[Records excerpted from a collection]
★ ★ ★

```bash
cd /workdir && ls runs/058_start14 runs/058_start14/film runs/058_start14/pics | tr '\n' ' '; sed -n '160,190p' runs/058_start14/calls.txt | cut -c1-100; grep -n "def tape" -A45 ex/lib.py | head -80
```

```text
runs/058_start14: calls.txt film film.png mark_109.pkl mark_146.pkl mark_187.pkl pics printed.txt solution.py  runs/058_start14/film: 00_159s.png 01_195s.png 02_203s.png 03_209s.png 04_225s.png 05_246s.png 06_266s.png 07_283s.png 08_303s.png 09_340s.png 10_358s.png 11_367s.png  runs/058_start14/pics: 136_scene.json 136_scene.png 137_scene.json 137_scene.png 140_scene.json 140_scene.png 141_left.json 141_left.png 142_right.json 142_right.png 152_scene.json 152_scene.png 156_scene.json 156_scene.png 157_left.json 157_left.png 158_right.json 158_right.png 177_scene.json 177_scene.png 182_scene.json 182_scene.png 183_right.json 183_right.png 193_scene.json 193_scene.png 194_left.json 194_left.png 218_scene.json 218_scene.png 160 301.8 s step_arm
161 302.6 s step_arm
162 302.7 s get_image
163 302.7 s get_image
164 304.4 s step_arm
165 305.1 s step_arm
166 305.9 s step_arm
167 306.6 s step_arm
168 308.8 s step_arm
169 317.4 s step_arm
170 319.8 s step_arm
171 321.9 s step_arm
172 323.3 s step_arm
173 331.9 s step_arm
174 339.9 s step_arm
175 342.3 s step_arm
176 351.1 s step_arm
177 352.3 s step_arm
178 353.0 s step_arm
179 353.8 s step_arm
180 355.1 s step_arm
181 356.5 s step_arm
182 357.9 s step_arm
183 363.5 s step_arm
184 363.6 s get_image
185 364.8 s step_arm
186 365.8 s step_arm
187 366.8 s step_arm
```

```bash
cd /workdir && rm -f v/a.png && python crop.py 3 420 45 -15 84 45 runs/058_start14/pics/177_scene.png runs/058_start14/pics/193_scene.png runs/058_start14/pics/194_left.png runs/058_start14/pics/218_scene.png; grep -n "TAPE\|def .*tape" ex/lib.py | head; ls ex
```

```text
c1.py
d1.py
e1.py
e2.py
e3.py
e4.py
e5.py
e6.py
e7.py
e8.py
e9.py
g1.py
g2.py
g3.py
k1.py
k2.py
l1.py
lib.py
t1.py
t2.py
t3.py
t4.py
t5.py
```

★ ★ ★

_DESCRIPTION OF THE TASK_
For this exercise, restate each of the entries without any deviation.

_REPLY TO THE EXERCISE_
```bash
cd /workdir && ls runs/058_start14 runs/058_start14/film runs/058_start14/pics | tr '\n' ' '; sed -n '160,190p' runs/058_start14/calls.txt | cut -c1-100; grep -n "def tape" -A45 ex/lib.py | head -80
```

```text
runs/058_start14: calls.txt film film.png mark_109.pkl mark_146.pkl mark_187.pkl pics printed.txt solution.py  runs/058_start14/film: 00_159s.png 01_195s.png 02_203s.png 03_209s.png 04_225s.png 05_246s.png 06_266s.png 07_283s.png 08_303s.png 09_340s.png 10_358s.png 11_367s.png  runs/058_start14/pics: 136_scene.json 136_scene.png 137_scene.json 137_scene.png 140_scene.json 140_scene.png 141_left.json 141_left.png 142_right.json 142_right.png 152_scene.json 152_scene.png 156_scene.json 156_scene.png 157_left.json 157_left.png 158_right.json 158_right.png 177_scene.json 177_scene.png 182_scene.json 182_scene.png 183_right.json 183_right.png 193_scene.json 193_scene.png 194_left.json 194_left.png 218_scene.json 218_scene.png 160 301.8 s step_arm
161 302.6 s step_arm
162 302.7 s get_image
163 302.7 s get_image
164 304.4 s step_arm
165 305.1 s step_arm
166 305.9 s step_arm
167 306.6 s step_arm
168 308.8 s step_arm
169 317.4 s step_arm
170 319.8 s step_arm
171 321.9 s step_arm
172 323.3 s step_arm
173 331.9 s step_arm
174 339.9 s step_arm
175 342.3 s step_arm
176 351.1 s step_arm
177 352.3 s step_arm
178 353.0 s step_arm
179 353.8 s step_arm
180 355.1 s step_arm
181 356.5 s step_arm
182 357.9 s step_arm
183 363.5 s step_arm
184 363.6 s get_image
185 364.8 s step_arm
186 365.8 s step_arm
187 366.8 s step_arm
```

```bash
cd /workdir && rm -f v/a.png && python crop.py 3 420 45 -15 84 45 runs/058_start14/pics/177_scene.png runs/058_start14/pics/193_scene.png runs/058_start14/pics/194_left.png runs/058_start14/pics/218_scene.png; grep -n "TAPE\|def .*tape" ex/lib.py | head; ls ex
```

```text
c1.py
d1.py
e1.py
e2.py
e3.py
e4.py
e5.py
e6.py
e7.py
e8.py
e9.py
g1.py
g2.py
g3.py
k1.py
k2.py
l1.py
lib.py
t1.py
t2.py
t3.py
t4.py
t5.py
```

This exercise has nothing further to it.